Sounds like we’re getting somewhere! Oh, wait… 

“However,” Klotz emphasizes, “that’s probably wrong. With a lot of things in fluid dynamics, which include airflow, you basically have to do a simulation (or an experiment) of the specific scenario. It’s hard to generalize from fundamental principles to specific scenarios. The closest thing I could find was a paper looking at airflow to cool Indian buses with the windows down and the air conditioning off — they built a tiny bus, filled it with dye, put it in flowing water and watched the dye get sucked out of the mini bus. They also compared that to simulations and an experiment with smoke on an actual bus. Sadly, I couldn’t find any literature about farts in a car.” 

The researchers in this study also had trouble figuring things out, which poses even more problems for my purposes of coming to some kind of convincing answer. “The studies show that flow inside a bus with open windows is complex,” the research concludes.

Shit!

Making things worse, Klotz mentions that rolling down the windows might not even help that much. “If the fart gas has spread through the air, it’s everywhere and flowing some of the air out won’t necessarily help,” he says. “It would only be beneficial if the odor plume itself got sucked out the window by the Bernoulli effect.” Which is honestly asking a lot of physics.

What I can share to at least provide some help to anyone who regularly farts in their car is this tidbit Rob Murdoch, a technical expert at Mazda, provided to Autotrader

“All else being equal, a general rule is to open the driver’s window a couple of inches, and the rear passenger window half way.
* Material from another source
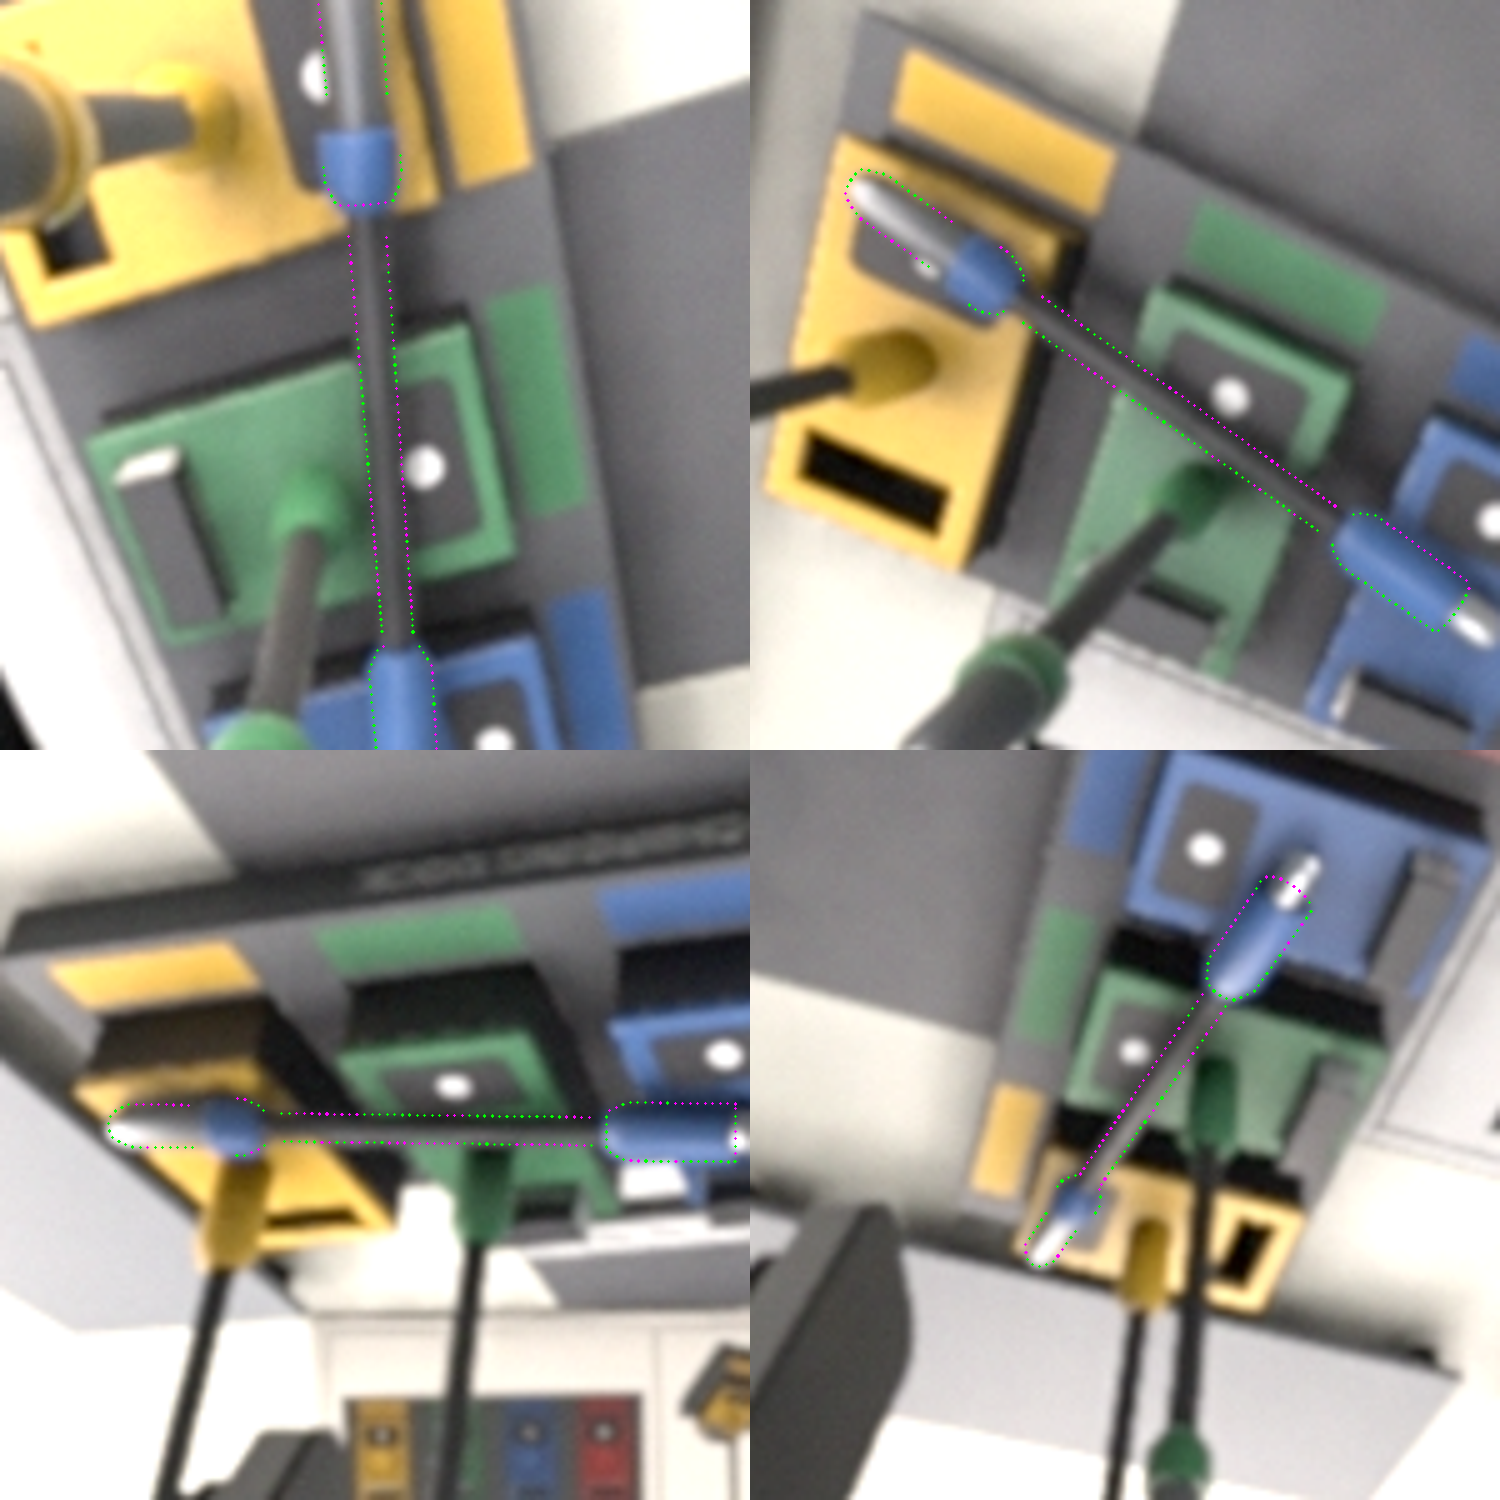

This causes a turbulent diagonal cross-shear of the air-mass through the cabin, meaning the offending smell will be drawn across and to the rear of the vehicle, and out the window expediently.”

So to review what we learned today, driving faster should theoretically speed up the removal of a fart from the interior of your vehicle, but also, there are still some questions in this world that even science can’t solve, Goddammit.